DD: The Svalbard Global Seed Vault seems like something from a science fiction novel. Why is such a facility so important for humanity?
MH: The vault represents the world’s largest collection of crop diversity. It is a fail-safe seed storage facility, built to stand the test of time. It was the recognition of the vulnerability of the world’s gene banks to the effects of natural and man-made disasters that sparked the idea of establishing the vault to serve as their backup. It is the ultimate insurance policy for the world’s food supply. Permafrost and thick rock ensure that the seed samples will remain frozen even without electrical power. Dry, frozen seeds can last for perhaps hundreds of years in some cases. The vault aims to preserve every crop variety available in the world’s gene banks.

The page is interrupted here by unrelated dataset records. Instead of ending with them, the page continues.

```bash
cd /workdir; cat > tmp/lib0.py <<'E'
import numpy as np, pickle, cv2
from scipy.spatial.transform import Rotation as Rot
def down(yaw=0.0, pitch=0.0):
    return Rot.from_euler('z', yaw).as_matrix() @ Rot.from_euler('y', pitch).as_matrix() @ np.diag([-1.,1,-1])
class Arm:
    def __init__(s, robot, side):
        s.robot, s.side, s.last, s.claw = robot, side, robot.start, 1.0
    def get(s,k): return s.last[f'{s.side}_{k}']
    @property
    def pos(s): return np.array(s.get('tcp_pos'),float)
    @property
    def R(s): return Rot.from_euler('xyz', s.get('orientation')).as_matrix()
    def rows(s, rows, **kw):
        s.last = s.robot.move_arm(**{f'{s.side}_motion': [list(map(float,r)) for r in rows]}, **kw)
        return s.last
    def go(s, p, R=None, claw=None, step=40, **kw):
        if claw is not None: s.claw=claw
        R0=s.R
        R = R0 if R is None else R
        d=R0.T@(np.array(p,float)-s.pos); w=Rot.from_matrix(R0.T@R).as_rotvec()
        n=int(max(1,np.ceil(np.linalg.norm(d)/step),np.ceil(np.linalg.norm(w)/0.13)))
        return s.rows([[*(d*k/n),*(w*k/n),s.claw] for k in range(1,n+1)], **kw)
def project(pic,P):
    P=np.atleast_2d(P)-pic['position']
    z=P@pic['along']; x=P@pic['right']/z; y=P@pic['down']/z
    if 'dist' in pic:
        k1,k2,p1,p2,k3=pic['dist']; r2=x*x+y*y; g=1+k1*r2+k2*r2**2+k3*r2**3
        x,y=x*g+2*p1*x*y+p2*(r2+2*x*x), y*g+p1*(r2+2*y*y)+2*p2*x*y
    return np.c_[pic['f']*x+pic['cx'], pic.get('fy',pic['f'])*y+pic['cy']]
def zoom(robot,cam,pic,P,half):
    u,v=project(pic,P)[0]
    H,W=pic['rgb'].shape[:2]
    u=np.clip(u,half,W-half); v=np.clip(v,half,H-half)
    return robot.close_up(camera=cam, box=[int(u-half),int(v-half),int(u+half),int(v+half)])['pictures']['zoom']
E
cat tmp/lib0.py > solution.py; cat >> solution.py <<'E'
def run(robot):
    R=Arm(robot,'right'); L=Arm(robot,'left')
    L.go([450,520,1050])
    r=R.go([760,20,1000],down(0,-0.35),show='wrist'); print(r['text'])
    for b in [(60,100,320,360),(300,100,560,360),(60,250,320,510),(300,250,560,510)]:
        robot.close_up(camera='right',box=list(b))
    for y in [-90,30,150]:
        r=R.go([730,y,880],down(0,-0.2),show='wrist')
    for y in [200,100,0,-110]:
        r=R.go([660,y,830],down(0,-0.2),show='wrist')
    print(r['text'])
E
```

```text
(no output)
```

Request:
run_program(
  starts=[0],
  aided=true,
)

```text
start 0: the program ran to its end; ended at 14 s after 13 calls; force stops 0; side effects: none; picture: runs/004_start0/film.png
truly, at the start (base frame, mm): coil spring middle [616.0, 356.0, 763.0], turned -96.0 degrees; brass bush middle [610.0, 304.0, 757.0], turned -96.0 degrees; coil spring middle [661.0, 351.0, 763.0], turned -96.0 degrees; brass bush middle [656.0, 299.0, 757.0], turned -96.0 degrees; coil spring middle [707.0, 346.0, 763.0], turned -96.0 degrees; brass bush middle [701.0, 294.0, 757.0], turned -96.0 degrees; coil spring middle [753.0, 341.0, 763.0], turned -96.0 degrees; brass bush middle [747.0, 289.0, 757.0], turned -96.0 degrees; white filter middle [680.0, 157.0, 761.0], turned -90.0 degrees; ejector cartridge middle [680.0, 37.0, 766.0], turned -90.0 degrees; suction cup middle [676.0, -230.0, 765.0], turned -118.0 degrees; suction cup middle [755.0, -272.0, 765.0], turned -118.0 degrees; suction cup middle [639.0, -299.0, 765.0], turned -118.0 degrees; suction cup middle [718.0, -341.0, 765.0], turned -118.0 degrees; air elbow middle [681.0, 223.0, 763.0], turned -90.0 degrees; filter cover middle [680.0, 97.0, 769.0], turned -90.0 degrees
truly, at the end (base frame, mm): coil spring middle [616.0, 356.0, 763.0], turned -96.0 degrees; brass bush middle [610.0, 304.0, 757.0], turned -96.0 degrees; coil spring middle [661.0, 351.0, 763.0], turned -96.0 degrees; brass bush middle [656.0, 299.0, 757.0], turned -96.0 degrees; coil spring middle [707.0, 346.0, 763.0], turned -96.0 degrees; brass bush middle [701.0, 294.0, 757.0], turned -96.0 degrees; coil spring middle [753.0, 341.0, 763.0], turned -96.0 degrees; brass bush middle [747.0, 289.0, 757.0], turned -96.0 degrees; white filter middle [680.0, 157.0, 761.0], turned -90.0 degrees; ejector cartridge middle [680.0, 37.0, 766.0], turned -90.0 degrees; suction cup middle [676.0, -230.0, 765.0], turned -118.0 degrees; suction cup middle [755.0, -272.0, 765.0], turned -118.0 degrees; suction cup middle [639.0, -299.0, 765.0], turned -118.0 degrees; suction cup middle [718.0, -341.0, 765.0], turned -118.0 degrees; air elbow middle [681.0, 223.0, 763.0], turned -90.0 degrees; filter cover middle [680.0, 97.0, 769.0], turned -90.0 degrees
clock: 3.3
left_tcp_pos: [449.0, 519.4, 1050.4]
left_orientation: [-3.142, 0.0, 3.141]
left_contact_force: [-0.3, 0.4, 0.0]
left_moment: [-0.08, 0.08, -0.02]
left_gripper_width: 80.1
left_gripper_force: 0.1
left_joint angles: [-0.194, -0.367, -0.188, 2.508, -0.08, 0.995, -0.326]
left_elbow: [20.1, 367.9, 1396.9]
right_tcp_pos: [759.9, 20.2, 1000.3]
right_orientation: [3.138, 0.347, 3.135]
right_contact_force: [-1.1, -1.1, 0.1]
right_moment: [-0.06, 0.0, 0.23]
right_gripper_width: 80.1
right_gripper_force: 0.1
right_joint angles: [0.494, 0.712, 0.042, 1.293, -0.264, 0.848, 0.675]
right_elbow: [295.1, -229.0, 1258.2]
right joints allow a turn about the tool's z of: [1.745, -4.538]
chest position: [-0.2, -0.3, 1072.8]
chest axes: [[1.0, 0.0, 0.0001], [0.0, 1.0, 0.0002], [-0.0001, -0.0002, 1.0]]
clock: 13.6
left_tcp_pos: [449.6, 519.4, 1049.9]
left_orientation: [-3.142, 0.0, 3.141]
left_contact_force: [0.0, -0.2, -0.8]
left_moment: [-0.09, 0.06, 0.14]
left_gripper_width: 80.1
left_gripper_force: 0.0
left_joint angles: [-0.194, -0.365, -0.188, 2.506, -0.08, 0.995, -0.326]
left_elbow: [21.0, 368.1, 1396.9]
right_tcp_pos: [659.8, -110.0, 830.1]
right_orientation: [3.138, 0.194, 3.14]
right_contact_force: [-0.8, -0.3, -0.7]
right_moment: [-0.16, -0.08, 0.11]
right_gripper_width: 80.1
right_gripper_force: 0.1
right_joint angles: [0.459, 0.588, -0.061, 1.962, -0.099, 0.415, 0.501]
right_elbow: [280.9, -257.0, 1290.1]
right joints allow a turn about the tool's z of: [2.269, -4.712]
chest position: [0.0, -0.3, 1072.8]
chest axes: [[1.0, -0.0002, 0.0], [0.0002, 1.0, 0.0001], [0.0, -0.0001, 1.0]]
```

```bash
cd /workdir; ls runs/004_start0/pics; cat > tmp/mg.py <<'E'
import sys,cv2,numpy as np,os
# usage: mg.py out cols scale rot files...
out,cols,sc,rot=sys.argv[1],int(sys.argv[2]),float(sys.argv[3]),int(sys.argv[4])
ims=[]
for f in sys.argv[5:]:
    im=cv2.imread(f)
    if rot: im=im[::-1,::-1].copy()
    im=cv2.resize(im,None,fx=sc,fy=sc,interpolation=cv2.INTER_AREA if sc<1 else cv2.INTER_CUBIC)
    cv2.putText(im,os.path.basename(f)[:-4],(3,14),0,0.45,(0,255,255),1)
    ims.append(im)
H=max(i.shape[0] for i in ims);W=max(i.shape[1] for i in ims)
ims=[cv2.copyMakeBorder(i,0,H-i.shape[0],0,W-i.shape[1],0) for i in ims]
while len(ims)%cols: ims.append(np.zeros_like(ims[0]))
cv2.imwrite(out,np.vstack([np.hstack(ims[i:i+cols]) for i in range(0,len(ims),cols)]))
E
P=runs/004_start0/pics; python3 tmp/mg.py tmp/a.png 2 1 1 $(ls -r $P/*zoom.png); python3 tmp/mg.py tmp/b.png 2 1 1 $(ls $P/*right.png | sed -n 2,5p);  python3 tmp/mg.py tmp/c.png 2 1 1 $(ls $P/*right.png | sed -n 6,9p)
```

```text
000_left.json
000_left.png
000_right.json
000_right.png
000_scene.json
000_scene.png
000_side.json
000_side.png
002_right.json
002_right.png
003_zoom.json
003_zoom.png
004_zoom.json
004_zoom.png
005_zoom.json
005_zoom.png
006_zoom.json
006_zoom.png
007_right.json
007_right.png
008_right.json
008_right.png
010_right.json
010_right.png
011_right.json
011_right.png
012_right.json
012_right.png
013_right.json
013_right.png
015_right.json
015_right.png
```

DD: What can people do to support the global effort to safeguard crop diversity?
MH: There are many ways for people to get involved. First, become informed on the importance of crop diversity for food security. Then, inform others and encourage governments, foundations, and the private sector to put the safeguarding of crop diversity high on their agendas. Another way is for individuals to donate to the Crop Trust, to support our work. On average, an investment of just US$ 625 conserves a crop variety in an international collection, for ever. People can donate online at www.croptrust.org. They can also encourage their governments to contribute to the Crop Diversity Endowment Fund. Supporting our endowment is a one-off, environmentally impactful investment for governments, which will generate annual social and economic returns far into the future. To date, 14 countries have contributed nearly US $170 million to the Crop Diversity Endowment Fund. Finally, people can grow old heirloom varieties of crops themselves. They can get them from seed-saving organizations in many parts of the world. If you don’t have a green thumb, you can buy them from farmers who still grow them, and demand that supermarkets stock them.